Science, research and development: career FAQs
How can I get a job in science, research and development?
To secure work in the scientific field, technical ability and a passion for your chosen area are prerequisites. Employers are interested in hiring people who have good interpersonal skills, who are ambitious and who strive to get the job done to the best of their ability. Most of the large science companies regularly recruit into graduate training schemes.
What are the different areas of work?
Jobs are available for science graduates in a wide range of areas, and you don’t even have to work in a lab. Recent years have seen growth in the pharmaceuticals, biotechnology and medical devices industries, and many science graduates have gone on to work in the manufacturing facilities of these sectors.
The pharmachemical industry in Ireland is dominated by global multinational companies. Ireland remains a location of choice for the manufacture of pharmaceutical and chemical products: many of the top pharmaceutical companies in the world have now established facilities in Ireland. And the jobs are not just in Dublin: there are major operations all around the Republic, with several multinationals having multiple facilities around the country. Half of the people employed in Ireland’s pharmachemical industry are third-level graduates.
Other employers of science graduates are the medical devices and diagnostics sector and the biotechnology industry.
The food industry is Ireland’s single largest indigenous industry and also involves many multinationals. We have a number of high quality research and manufacturing organisations operating in Ireland.
In Northern Ireland, the public sector remains a considerable employer of graduates in general and recruits a substantial number of scientists. Recent environmental legislation has led to increased opportunity in the Environment and Heritage Service, waste management, pollution control and planning. There are also opportunities in the pharmaceutical industry amd in small companies producing medical devices. There is a range of lab jobs available, varying from technician posts in schools to research posts in hospitals, consultancies (especially environmental) and, of course, the universities. Teaching remains a popular option and the voluntary sector is also a major employer, in particular organisations dealing with environmental issues.
What’s involved in the application process?

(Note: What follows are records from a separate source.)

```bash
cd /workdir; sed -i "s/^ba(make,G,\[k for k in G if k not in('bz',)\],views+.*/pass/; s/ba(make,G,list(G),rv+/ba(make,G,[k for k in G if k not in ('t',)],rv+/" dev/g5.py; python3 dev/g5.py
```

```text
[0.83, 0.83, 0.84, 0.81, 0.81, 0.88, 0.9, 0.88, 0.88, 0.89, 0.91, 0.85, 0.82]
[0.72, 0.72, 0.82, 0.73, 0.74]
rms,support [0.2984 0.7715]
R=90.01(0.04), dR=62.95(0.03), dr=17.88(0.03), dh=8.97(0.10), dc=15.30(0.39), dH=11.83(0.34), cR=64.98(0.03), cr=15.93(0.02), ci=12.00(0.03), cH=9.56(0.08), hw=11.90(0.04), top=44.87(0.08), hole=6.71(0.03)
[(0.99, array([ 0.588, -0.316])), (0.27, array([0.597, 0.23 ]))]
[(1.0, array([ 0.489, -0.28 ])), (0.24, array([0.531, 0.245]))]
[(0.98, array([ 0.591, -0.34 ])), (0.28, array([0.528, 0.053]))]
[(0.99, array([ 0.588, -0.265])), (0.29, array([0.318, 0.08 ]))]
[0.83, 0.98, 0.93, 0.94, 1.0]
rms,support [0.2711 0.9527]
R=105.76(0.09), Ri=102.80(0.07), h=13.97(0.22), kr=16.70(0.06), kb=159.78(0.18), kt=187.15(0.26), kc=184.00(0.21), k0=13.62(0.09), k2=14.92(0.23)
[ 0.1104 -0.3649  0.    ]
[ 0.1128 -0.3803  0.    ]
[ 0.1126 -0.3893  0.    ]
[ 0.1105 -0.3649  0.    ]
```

For most science jobs, you can expect a first round and second round of interviews. You’re likely to be interviewed by someone from HR and someone from the department you are applying to. Second interviews are likely to be more technical.
When should I apply?
The major international companies are likely to recruit annually, so keep an eye out for application deadlines. Some companies recruit throughout the year, depending on their needs.
If you want a job on graduation you should start looking early in your final year, if not before. First identify what you want to do, find out which organisations offer opportunities in this area and do some research. Check employers’ application schedules carefully: there may be specific times of the year when jobs are posted and a set date for applications, particularly for training-grade positions in healthcare science.
What qualifications and skills do I need to work in science, research and development?
Usually the minimum requirement is an honours science degree in a subject area relevant to the post. As well as technical skills and abilities, employers would expect potential employees to demonstrate qualities such as communication, teamwork and business acumen.
What are the opportunities for professional development?
There are numerous opportunities for professional development in the science sector, both in industry and in academia. The scope for training and learning is constantly developing due to the growing demand for new and innovative products and materials.
The main scientific professional bodies and institutions offer professional development and routes to chartered status, an internationally recognised mark of excellence. Review the continuing professional development (CPD) opportunities offered through the main scientific professional bodies at their websites. In some roles you may have the opportunity to continue your studies, either through a career break or part-time study.
What are the salaries in science, research and development?
The gradireland Graduate Salary & Graduate Recruitment Trends Survey 2011 found that the median starting salary for science (across the Republic of Ireland and Northern Ireland) is €24,000. This is similar to the average across all sectors. This figure does not include funded postgraduate research positions.